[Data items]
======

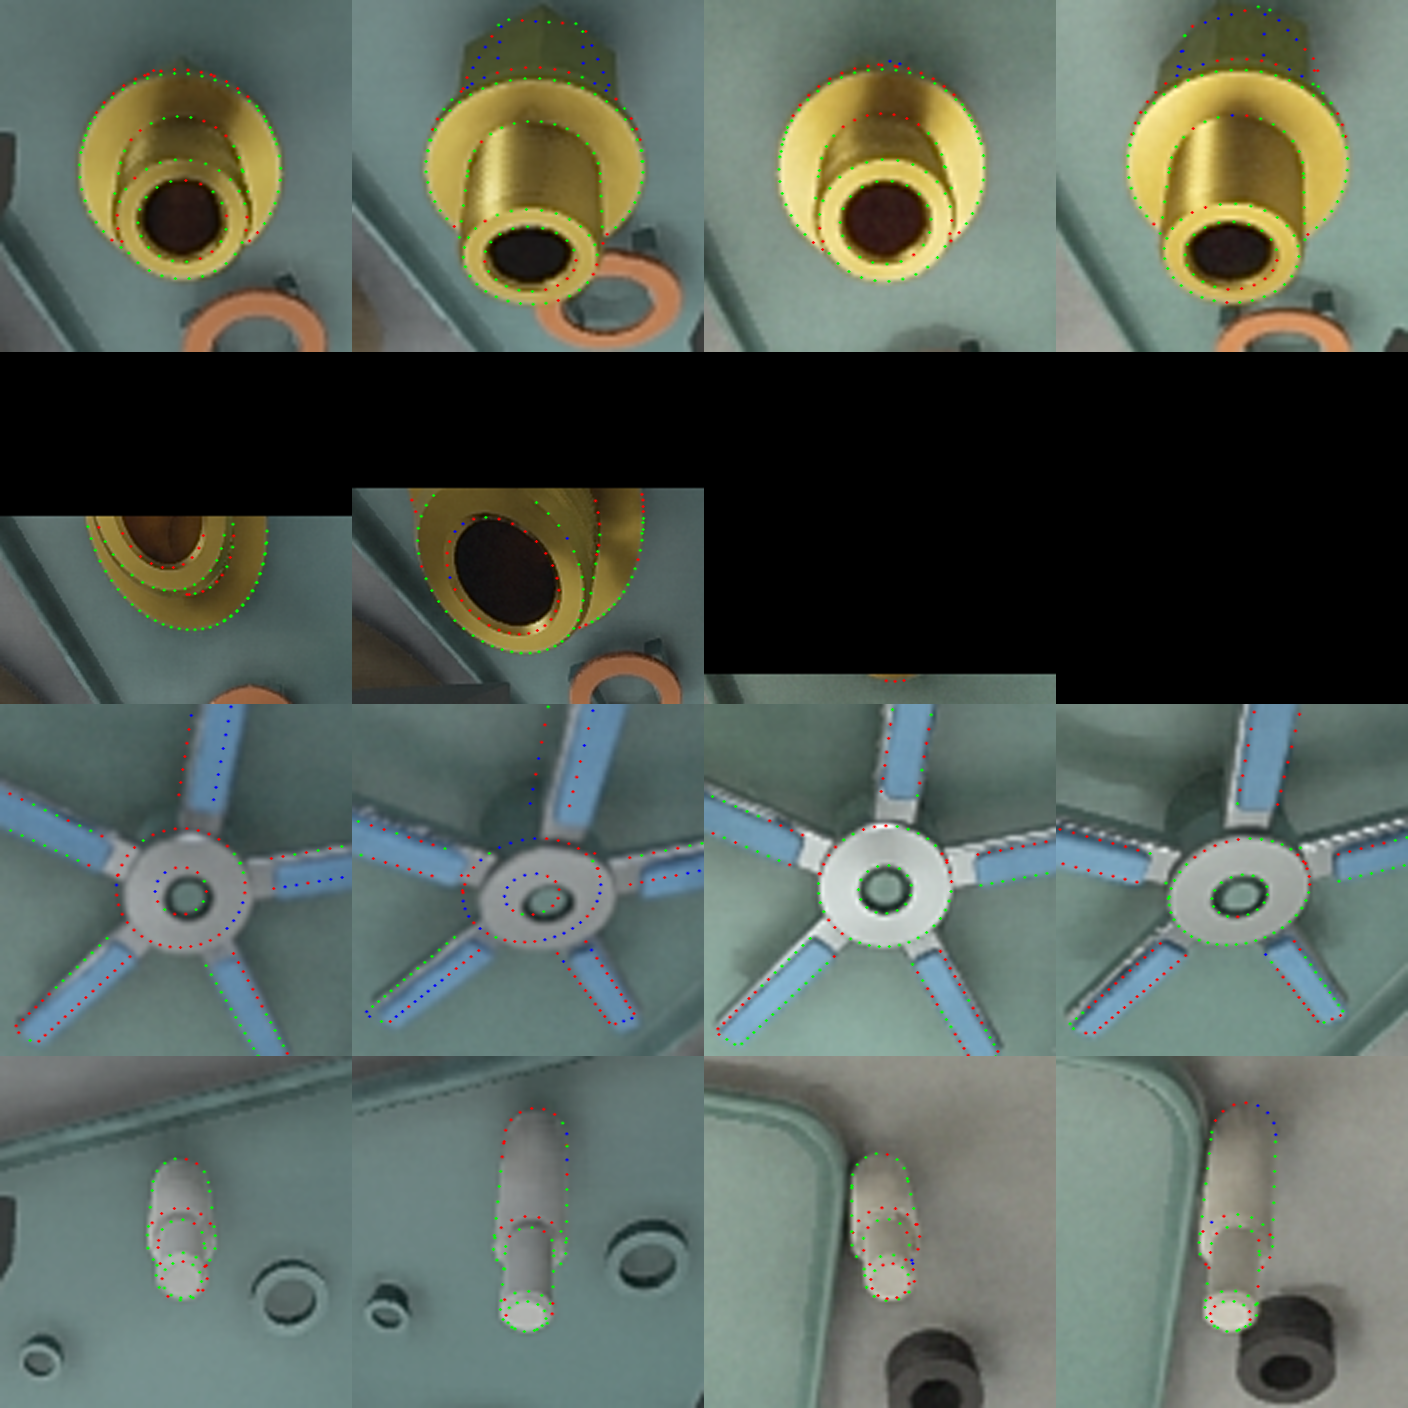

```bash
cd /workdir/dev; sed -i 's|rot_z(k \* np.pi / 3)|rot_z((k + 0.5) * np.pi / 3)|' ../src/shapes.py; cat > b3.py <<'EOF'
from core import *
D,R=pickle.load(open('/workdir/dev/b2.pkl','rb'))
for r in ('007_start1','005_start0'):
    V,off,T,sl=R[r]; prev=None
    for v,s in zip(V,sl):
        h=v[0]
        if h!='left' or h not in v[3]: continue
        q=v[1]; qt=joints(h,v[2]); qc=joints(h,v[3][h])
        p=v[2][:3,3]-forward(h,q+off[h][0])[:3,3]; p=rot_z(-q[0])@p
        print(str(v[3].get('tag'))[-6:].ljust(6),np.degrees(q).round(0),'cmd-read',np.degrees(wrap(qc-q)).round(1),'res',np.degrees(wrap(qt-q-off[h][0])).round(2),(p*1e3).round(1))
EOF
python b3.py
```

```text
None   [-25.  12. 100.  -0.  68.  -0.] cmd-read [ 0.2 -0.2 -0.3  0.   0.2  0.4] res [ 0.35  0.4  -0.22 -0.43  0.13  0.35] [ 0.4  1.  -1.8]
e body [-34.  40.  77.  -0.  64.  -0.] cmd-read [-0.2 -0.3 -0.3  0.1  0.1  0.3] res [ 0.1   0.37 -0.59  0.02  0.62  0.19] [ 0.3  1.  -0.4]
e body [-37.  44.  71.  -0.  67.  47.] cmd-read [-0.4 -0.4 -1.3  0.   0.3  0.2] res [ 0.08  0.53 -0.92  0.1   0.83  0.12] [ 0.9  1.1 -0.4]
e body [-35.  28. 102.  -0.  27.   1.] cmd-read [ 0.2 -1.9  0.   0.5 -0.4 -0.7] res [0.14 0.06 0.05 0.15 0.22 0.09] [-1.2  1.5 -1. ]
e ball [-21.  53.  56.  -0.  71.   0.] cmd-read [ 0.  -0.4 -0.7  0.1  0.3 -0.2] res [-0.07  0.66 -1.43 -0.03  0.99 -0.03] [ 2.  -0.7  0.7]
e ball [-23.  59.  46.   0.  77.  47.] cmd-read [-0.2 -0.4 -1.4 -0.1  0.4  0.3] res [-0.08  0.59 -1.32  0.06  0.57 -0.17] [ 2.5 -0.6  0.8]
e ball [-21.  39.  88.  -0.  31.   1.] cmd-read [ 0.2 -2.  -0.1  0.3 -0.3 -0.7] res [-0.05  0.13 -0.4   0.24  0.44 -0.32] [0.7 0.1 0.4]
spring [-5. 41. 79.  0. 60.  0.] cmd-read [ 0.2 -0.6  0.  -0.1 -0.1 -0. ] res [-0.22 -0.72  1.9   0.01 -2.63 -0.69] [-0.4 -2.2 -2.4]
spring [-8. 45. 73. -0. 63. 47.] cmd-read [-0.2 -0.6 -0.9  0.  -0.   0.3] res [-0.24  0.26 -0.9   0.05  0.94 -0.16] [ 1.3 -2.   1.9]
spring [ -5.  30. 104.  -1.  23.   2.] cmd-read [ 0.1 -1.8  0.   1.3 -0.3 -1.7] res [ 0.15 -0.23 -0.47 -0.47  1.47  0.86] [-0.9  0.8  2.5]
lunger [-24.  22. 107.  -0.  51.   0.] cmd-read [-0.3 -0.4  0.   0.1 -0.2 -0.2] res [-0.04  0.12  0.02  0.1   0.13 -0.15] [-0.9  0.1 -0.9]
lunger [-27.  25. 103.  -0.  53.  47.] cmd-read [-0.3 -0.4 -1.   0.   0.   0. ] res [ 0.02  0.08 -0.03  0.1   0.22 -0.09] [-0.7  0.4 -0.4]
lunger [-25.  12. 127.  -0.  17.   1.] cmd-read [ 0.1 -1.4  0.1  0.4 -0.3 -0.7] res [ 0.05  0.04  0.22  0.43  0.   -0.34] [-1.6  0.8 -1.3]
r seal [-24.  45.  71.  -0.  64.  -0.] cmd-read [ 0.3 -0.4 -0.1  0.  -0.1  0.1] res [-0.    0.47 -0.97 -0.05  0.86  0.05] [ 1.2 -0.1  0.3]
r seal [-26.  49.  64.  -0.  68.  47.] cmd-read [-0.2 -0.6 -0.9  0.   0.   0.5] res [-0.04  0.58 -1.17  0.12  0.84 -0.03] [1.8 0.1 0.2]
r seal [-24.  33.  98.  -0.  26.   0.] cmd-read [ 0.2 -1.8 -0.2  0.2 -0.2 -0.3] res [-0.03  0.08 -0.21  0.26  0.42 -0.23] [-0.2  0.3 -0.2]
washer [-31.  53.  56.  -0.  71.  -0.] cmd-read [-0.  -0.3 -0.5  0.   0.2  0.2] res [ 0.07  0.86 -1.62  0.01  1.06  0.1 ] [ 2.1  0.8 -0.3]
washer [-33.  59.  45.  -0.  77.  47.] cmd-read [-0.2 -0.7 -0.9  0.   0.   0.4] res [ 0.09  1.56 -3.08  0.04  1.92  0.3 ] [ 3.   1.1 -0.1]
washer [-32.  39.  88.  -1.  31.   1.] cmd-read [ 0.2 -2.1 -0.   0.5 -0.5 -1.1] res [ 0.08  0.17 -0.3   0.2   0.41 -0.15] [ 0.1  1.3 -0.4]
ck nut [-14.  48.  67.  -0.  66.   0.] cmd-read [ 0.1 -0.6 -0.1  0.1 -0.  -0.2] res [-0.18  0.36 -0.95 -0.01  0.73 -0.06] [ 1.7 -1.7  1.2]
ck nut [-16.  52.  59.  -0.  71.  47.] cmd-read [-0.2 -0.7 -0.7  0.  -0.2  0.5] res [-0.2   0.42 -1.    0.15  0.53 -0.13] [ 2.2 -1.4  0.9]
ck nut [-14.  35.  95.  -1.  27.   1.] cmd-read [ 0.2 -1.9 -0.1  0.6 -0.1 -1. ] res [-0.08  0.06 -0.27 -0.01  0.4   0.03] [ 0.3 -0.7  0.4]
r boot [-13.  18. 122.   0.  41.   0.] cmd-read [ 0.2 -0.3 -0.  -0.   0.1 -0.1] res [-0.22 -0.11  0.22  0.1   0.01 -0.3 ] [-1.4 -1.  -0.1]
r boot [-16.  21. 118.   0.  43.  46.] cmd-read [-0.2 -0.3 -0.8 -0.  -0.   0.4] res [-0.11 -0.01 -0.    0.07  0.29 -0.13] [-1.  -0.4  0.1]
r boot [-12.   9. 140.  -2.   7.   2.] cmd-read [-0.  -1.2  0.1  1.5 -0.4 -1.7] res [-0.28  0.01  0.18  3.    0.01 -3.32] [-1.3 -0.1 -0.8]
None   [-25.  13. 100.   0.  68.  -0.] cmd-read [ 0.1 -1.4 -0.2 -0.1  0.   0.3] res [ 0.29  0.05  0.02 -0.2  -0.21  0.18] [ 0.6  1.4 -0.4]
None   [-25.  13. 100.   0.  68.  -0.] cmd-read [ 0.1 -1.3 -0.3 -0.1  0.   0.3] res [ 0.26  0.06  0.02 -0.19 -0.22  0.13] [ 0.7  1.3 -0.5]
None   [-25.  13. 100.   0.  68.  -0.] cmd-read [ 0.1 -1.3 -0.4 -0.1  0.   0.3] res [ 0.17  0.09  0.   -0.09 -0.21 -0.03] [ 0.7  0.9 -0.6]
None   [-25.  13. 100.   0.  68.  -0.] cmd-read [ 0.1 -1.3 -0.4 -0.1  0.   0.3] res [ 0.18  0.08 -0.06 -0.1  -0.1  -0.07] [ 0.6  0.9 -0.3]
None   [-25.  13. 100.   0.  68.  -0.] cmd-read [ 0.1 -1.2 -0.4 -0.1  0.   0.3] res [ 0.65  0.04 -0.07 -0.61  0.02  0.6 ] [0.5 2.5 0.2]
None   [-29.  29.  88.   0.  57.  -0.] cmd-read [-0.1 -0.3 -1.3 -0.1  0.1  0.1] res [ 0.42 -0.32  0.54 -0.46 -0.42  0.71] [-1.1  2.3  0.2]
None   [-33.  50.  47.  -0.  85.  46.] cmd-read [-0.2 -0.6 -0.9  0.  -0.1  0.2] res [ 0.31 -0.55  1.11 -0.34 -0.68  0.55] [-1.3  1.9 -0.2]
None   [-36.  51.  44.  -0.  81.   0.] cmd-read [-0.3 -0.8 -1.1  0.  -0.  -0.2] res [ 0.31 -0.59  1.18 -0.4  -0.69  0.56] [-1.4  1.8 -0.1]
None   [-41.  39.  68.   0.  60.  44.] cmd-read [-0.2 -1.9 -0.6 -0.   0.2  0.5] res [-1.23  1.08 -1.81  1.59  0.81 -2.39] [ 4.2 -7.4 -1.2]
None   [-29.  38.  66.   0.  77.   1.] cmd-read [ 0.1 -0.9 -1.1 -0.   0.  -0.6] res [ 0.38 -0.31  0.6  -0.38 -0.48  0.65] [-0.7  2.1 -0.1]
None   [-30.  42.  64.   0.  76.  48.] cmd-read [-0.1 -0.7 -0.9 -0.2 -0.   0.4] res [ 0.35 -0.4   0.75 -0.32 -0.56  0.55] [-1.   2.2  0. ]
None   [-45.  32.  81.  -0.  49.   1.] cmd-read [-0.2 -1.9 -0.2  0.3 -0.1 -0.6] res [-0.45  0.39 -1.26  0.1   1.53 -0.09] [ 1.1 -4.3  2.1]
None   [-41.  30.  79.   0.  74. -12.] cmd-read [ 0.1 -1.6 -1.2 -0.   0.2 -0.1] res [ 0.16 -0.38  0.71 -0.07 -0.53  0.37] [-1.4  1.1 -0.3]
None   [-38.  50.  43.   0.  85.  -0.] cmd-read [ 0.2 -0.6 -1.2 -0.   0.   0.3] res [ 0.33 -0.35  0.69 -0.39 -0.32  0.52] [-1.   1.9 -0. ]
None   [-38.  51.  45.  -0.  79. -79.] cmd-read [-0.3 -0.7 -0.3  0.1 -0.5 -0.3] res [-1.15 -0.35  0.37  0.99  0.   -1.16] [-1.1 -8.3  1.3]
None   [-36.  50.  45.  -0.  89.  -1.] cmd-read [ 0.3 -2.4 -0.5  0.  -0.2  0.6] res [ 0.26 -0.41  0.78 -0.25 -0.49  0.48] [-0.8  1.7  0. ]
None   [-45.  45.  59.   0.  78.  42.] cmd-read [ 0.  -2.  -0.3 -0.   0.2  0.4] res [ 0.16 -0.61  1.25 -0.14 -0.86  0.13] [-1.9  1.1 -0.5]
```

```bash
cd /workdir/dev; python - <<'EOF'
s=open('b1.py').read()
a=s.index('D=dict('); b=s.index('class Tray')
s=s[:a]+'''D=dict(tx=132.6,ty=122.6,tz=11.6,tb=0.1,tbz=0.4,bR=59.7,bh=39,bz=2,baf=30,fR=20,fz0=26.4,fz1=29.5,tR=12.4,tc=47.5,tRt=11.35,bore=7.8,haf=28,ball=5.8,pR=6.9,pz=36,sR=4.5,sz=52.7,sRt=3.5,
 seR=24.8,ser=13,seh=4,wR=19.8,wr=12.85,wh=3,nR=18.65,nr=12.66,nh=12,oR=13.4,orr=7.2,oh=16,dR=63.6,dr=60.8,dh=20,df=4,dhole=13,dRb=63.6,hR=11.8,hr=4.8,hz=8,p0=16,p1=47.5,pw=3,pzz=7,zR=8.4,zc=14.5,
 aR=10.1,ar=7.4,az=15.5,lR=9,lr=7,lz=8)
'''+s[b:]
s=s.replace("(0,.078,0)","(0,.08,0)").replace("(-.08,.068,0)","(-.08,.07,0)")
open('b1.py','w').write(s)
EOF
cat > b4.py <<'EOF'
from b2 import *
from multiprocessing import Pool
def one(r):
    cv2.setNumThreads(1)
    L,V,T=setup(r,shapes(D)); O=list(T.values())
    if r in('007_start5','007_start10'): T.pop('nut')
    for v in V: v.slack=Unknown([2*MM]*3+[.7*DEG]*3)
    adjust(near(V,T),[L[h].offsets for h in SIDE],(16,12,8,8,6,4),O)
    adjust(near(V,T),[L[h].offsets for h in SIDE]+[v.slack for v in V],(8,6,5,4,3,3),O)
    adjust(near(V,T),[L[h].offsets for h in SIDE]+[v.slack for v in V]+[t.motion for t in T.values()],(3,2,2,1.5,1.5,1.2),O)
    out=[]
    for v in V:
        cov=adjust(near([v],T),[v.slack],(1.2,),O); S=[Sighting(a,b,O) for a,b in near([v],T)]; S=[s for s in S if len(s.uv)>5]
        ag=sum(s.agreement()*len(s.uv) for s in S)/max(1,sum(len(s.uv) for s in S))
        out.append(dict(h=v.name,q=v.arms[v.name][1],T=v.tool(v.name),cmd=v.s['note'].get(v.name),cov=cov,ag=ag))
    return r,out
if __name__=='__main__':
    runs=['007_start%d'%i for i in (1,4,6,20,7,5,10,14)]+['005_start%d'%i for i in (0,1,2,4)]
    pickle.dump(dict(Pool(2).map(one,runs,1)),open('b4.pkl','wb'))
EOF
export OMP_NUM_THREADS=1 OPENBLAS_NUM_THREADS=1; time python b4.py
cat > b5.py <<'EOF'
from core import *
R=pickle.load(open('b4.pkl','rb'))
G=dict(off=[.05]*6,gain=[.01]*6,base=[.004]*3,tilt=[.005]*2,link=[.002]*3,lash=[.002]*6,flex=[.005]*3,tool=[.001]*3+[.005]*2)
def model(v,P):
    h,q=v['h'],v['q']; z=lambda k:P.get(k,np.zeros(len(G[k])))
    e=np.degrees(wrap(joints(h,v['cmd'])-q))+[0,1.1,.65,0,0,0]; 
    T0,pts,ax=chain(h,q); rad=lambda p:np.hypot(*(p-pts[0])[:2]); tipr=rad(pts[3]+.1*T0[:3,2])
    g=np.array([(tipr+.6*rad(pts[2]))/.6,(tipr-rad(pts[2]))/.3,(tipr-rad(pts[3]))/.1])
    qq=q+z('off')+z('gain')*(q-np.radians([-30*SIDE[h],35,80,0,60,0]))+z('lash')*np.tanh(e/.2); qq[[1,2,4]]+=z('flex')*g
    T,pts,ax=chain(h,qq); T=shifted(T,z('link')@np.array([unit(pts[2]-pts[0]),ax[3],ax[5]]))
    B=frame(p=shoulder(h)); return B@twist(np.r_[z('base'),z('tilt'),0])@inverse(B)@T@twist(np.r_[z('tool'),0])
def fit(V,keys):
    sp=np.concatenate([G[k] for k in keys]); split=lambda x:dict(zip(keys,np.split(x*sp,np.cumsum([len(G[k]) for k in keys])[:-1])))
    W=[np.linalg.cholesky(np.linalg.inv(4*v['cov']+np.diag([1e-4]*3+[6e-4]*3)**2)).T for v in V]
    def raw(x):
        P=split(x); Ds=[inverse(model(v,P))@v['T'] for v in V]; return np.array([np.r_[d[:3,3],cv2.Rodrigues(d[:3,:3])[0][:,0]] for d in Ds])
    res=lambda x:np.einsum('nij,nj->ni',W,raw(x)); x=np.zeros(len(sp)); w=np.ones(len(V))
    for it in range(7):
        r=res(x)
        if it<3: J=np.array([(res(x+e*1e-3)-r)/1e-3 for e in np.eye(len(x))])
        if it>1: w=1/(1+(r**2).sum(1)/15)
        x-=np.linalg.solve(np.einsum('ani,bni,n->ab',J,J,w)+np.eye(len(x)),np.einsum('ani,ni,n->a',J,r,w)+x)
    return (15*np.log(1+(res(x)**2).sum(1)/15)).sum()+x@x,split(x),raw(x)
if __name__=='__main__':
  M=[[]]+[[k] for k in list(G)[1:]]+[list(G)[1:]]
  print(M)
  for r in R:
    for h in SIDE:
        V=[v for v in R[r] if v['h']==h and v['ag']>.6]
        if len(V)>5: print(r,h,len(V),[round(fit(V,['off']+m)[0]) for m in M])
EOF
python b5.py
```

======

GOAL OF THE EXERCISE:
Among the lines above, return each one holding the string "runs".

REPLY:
    runs=['007_start%d'%i for i in (1,4,6,20,7,5,10,14)]+['005_start%d'%i for i in (0,1,2,4)]
    pickle.dump(dict(Pool(2).map(one,runs,1)),open('b4.pkl','wb'))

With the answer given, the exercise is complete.